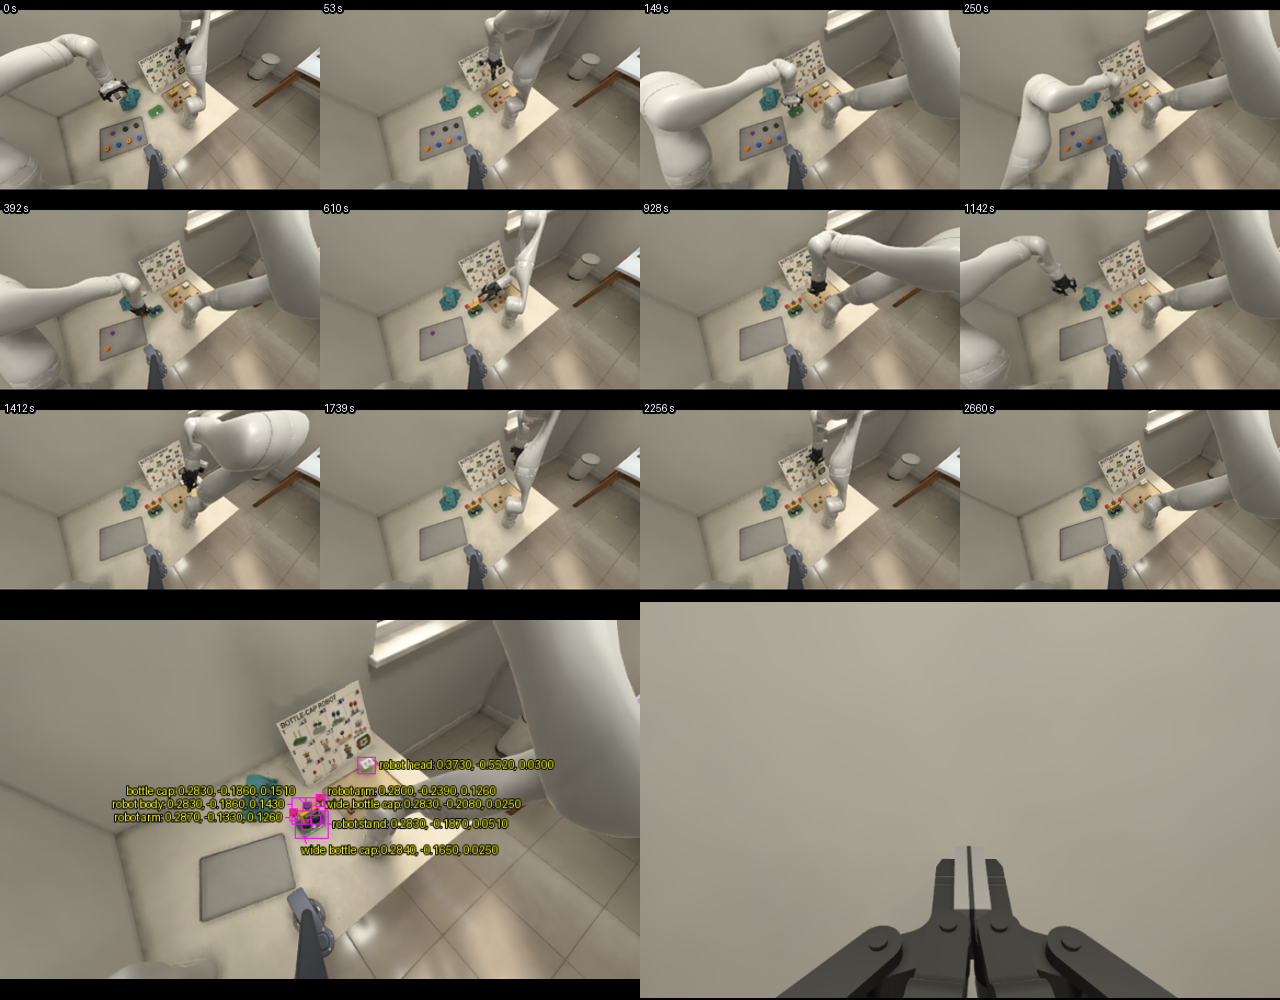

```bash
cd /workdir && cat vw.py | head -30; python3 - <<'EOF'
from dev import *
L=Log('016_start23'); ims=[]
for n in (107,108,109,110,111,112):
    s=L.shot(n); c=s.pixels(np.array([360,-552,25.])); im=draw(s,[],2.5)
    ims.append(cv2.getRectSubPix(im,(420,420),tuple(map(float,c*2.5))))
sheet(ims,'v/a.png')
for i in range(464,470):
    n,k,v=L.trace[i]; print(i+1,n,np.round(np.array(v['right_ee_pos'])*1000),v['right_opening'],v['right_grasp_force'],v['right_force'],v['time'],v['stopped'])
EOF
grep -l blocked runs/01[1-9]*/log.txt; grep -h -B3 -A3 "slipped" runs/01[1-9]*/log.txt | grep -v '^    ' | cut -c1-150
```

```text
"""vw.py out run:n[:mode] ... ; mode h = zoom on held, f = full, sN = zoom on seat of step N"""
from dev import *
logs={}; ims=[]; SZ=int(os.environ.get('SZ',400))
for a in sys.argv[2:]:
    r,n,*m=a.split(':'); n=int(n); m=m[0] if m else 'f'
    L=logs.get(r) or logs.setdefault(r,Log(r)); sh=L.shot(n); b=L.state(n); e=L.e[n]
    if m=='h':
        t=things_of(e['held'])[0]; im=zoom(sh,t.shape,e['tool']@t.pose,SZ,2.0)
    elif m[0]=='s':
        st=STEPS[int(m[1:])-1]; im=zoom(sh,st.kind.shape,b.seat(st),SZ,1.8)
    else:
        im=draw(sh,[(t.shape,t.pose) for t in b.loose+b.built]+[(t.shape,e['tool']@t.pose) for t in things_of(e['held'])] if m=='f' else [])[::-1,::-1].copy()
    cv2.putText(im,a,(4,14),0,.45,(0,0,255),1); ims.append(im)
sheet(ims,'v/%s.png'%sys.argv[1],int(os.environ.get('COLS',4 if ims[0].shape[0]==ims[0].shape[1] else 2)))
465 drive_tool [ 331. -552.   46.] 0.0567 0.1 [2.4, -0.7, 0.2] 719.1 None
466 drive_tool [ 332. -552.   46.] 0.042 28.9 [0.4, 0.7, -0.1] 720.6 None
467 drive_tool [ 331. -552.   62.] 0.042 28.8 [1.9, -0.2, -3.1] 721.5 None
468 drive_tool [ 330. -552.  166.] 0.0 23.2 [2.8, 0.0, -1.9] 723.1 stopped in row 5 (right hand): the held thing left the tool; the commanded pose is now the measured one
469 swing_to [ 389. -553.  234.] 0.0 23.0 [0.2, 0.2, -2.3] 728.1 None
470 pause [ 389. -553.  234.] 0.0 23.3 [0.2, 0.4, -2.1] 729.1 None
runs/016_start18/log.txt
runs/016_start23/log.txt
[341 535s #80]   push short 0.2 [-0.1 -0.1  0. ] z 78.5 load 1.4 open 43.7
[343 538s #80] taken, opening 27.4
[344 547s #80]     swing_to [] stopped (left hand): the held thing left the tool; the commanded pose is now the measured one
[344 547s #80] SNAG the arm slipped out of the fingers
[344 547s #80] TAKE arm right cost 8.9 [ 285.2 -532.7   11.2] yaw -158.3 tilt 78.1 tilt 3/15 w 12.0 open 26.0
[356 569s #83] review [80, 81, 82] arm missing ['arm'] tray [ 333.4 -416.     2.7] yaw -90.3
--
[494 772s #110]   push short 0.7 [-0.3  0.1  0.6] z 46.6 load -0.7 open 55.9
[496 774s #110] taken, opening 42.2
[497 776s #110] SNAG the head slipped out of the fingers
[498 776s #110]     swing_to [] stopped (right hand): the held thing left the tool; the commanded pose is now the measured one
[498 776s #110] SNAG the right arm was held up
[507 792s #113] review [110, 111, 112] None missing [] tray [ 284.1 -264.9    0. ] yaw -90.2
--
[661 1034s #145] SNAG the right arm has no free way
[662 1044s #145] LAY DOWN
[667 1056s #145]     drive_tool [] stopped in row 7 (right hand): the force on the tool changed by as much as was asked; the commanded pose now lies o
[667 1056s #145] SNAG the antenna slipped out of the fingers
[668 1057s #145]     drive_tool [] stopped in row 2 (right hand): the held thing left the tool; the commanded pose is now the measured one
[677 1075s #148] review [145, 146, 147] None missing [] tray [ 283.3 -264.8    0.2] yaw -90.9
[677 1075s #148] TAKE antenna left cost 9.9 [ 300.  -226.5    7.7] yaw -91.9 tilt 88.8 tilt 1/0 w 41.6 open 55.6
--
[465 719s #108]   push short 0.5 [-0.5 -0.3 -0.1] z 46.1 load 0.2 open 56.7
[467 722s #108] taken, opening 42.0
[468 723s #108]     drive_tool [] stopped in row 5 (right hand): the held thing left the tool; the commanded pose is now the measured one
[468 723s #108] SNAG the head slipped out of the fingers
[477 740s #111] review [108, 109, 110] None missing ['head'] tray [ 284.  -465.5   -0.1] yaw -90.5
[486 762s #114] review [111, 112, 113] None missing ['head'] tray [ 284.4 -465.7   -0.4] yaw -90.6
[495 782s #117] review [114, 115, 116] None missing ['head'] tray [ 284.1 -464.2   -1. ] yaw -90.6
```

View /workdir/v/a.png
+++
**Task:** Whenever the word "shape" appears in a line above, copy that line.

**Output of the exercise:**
        t=things_of(e['held'])[0]; im=zoom(sh,t.shape,e['tool']@t.pose,SZ,2.0)
        st=STEPS[int(m[1:])-1]; im=zoom(sh,st.kind.shape,b.seat(st),SZ,1.8)
        im=draw(sh,[(t.shape,t.pose) for t in b.loose+b.built]+[(t.shape,e['tool']@t.pose) for t in things_of(e['held'])] if m=='f' else [])[::-1,::-1].copy()
sheet(ims,'v/%s.png'%sys.argv[1],int(os.environ.get('COLS',4 if ims[0].shape[0]==ims[0].shape[1] else 2)))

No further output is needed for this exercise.